ECONOMIA, MERCADO E PERMANÊNCIA DO FORRÓ
Além de expressão simbólica e identitária, o forró ocupa um lugar estratégico na dinâmica econômica e turística do Ceará. Conforme destacado no projeto aprovado pela Alece, o gênero tem papel central na formação das tradições musicais do Estado e na movimentação de cadeias produtivas ligadas ao entretenimento, à cultura e ao turismo. Fortaleza se consolidou como um dos principais polos de produção e consumo de forró do Brasil, reunindo artistas, produtores e grandes públicos em casas de show, praças públicas e festas comunitárias.
O texto da lei também ressalta que essa dinâmica não se restringe à capital. Municípios do interior preservam formas autênticas de tocar, dançar e celebrar o forró, presentes em vaquejadas, festivais e eventos religiosos, como ocorre em cidades como Juazeiro do Norte, Quixadá, Iguatu, Limoeiro do Norte, entre outras. Essas manifestações mantêm viva a tradição e, ao mesmo tempo, impulsionam economias locais, fortalecendo circuitos culturais fora dos grandes centros urbanos.
Na avaliação do professor e pesquisador Robson Braga, o forró deve ser compreendido como um fenômeno que extrapola o campo artístico e envolve dimensões sociais, culturais e econômicas. Ele observa que o gênero articula festas populares, modos de sociabilidade e também uma indústria cultural estruturada, especialmente a partir do forró eletrônico, que passou a mobilizar investimentos, públicos diversos e novas formas de consumo cultural.

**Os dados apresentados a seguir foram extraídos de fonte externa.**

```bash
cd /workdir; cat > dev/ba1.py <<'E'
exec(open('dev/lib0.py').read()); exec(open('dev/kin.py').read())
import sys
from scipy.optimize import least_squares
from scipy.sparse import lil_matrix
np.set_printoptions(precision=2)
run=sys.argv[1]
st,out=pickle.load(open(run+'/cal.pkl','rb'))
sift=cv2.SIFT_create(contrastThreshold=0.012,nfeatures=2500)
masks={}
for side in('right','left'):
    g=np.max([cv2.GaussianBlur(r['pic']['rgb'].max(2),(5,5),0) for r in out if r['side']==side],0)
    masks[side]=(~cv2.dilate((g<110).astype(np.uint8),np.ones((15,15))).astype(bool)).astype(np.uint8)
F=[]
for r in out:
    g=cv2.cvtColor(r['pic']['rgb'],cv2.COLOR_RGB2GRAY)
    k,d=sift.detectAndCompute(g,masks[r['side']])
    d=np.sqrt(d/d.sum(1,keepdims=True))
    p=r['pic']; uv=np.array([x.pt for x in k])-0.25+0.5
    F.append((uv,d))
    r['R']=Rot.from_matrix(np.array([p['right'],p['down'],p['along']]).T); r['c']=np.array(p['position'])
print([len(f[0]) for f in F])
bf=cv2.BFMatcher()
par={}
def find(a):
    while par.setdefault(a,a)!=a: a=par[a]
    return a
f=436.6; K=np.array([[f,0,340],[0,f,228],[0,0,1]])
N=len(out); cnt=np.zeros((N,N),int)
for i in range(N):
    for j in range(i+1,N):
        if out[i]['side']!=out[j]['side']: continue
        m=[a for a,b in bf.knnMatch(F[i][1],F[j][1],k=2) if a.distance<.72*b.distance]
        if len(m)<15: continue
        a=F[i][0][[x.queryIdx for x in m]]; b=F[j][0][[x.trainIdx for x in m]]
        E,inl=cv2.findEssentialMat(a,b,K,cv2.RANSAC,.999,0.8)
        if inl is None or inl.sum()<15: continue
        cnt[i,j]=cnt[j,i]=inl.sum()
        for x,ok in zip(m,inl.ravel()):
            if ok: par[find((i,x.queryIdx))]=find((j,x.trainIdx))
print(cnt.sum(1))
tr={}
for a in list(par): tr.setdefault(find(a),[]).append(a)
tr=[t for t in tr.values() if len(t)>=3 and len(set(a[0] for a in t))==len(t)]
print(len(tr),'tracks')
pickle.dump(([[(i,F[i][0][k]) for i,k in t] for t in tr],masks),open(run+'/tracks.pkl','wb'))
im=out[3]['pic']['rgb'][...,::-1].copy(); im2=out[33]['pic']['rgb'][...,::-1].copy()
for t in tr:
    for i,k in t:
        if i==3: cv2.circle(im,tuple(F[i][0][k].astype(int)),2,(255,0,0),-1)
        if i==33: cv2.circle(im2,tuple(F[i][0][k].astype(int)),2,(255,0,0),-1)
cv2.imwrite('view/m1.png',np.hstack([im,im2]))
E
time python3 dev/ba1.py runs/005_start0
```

Já o sanfoneiro Nonato Lima destaca que viver do forró é uma realidade construída ao longo de décadas por artistas que transformaram a música em trabalho e sustento. “A sanfona e o forró me levaram a lugares que eu jamais imaginei conhecer”, afirma. Para ele, o reconhecimento institucional contribui para valorizar essa cadeia cultural e profissional, reforçando que o forró não é apenas herança simbólica, mas também meio de vida para músicos e trabalhadores da cultura.